The City of Cape Town has amended its traffic by-law, making provisions for the impoundment of vehicles under certain situations.

According to a report by BusinessTech, the amendments will help to better regulate public transport vehicles and traffic within the city.

The traffic by-law, first introduced in 2011, provides for the regulation of public transport vehicles and traffic within the City’s jurisdiction in line with national legislation.

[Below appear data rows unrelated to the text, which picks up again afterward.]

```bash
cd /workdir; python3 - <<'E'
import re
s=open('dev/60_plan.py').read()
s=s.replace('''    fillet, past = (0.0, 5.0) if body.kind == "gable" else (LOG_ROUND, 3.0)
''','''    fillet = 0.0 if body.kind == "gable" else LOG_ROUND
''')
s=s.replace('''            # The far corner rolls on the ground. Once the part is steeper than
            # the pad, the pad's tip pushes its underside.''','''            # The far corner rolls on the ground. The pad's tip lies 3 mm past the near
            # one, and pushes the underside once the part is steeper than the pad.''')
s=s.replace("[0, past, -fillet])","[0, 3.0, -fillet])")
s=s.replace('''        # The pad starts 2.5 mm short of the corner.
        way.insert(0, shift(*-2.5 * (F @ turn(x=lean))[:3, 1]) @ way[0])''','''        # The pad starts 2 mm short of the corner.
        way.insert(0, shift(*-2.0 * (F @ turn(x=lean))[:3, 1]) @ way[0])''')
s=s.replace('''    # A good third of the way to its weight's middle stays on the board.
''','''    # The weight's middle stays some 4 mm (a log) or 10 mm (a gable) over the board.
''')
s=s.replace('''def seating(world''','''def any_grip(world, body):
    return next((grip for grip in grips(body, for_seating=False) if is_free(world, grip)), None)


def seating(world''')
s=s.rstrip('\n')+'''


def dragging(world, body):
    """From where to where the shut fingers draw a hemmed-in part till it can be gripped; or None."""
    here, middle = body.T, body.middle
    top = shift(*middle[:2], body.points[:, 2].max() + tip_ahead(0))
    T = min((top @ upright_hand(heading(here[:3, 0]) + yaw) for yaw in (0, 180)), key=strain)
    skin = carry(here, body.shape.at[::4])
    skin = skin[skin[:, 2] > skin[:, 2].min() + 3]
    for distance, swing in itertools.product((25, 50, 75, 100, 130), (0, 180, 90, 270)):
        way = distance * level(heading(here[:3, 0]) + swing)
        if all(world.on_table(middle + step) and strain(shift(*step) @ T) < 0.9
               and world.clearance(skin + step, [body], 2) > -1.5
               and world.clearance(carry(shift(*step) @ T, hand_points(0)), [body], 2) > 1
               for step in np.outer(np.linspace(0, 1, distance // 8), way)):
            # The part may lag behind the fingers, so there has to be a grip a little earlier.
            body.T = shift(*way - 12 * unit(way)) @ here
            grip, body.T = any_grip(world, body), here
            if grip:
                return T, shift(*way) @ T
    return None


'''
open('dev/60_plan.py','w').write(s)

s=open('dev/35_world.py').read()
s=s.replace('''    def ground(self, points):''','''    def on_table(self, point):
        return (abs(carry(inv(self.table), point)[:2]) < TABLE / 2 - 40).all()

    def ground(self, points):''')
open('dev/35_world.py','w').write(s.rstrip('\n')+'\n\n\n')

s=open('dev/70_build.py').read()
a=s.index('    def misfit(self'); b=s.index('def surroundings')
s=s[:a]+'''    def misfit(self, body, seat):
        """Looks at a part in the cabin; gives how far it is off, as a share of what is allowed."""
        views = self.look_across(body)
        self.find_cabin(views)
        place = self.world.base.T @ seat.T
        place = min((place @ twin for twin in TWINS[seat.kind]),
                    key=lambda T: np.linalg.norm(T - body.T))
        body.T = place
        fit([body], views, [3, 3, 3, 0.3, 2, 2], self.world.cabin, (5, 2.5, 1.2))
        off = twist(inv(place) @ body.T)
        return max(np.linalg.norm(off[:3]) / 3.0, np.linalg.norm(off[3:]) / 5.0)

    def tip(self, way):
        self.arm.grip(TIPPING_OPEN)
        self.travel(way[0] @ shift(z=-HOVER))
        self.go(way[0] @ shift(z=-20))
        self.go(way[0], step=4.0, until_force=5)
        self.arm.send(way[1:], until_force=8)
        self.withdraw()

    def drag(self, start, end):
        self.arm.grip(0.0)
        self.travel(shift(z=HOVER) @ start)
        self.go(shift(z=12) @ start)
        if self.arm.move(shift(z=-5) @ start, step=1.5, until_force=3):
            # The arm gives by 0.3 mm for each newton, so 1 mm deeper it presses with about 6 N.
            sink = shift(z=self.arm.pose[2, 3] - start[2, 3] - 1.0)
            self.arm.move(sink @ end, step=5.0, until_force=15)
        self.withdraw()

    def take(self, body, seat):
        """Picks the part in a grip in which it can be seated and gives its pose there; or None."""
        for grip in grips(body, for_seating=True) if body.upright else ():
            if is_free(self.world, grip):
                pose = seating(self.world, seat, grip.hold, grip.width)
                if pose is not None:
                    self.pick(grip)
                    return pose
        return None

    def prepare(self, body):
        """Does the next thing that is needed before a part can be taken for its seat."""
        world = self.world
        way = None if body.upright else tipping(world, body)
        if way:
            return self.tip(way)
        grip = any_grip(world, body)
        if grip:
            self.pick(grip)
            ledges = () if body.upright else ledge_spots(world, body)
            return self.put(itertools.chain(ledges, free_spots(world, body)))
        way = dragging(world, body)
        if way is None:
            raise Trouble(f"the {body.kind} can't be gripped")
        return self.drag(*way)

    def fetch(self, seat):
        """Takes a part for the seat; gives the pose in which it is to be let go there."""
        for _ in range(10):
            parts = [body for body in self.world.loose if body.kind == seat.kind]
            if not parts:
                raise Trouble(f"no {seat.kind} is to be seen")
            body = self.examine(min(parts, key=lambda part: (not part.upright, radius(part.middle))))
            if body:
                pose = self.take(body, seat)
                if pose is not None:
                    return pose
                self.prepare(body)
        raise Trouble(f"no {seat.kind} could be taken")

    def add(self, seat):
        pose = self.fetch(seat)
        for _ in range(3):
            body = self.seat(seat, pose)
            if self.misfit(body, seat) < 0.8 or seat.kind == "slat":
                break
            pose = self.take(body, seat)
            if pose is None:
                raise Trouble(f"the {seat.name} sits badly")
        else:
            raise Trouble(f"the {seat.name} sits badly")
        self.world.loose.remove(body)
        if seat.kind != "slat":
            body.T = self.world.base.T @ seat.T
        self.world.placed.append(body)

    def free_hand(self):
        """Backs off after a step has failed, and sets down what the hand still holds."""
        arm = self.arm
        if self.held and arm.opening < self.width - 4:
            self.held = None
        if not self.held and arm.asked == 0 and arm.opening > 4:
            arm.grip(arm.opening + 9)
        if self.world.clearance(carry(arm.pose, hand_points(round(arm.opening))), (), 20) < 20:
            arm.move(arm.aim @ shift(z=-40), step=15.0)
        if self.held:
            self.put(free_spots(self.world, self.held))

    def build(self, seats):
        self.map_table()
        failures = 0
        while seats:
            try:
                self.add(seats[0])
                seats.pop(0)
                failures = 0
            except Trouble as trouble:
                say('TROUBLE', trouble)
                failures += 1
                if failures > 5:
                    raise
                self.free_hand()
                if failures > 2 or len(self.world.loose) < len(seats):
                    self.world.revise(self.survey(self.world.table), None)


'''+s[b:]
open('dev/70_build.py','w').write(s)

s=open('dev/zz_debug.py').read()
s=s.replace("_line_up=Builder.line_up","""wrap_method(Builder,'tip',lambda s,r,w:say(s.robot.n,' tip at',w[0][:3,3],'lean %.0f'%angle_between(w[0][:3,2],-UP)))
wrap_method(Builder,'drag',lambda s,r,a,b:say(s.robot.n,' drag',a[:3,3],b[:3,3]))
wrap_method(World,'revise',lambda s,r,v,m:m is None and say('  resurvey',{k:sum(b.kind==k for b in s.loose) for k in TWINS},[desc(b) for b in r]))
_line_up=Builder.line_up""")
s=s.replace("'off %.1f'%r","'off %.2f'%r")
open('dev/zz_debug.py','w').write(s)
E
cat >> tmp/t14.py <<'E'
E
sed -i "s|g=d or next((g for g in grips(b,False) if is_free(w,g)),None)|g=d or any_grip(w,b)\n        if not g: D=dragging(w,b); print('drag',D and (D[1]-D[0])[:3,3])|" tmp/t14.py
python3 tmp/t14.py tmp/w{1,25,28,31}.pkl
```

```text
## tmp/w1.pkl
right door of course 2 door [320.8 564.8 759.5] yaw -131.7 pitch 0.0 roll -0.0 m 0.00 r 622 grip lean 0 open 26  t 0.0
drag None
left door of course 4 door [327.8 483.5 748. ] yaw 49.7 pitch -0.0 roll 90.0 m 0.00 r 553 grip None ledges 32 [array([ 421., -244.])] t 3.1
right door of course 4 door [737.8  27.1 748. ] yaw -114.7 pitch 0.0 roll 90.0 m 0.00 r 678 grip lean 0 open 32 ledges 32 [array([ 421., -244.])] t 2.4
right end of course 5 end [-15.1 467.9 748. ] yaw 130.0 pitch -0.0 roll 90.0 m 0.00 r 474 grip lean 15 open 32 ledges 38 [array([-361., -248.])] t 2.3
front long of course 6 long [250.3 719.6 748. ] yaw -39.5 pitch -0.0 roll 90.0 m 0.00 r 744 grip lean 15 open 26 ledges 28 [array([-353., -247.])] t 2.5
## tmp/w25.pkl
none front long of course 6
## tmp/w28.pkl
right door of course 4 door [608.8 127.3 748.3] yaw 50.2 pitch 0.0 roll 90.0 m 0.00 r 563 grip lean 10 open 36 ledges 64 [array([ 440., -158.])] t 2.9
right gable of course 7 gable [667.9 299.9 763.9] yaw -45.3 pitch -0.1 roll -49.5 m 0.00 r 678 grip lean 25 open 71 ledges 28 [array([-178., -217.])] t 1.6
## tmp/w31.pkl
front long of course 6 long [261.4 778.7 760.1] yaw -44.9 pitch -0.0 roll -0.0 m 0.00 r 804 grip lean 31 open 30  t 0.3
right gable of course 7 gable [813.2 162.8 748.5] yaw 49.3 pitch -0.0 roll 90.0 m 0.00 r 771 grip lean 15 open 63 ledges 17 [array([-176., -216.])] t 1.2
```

After being reviewed by the City’s Safety and Security Portfolio Committee, the amended by-law was made available for public participation in October 2019, where it received more than 1,800 comments.

Amended vehicle impound rules

The amended traffic by-law has a new section that focuses directly on public transport vehicles.

This includes minibus taxis as well as those operating in the e-hailing sector, such as Uber and Bolt.

The amended by-law makes provisions for more situations in which a vehicle can now be impounded, including when:

  • The driver is unlicensed
  • The driver is under the influence of alcohol
  • The driver disobeys an instruction to stop or pull over, resulting in a pursuit
  • The vehicle was involved in reckless or negligent driving, or illegal street racing
  • The vehicle is unregistered, has an expired licence disc older than 90 days, is not roadworthy, or has been abandoned

“Previous legislation proved to be lacking and often allowed offenders to easily bypass enforcement action, resulting in a blatant disregard for road rules, with very limited consequences that failed to change the driving behaviour of public transport drivers,” said JP Smith, mayoral committee member for safety and security.

“Despite the increase in enforcement, bad driving behaviours continue to flourish. The amendments to this by-law should go a long way towards curbing reckless driving by all motorists, as well as those who use the public roads for racing, who pose a serious and often life-threatening risk to other road users.”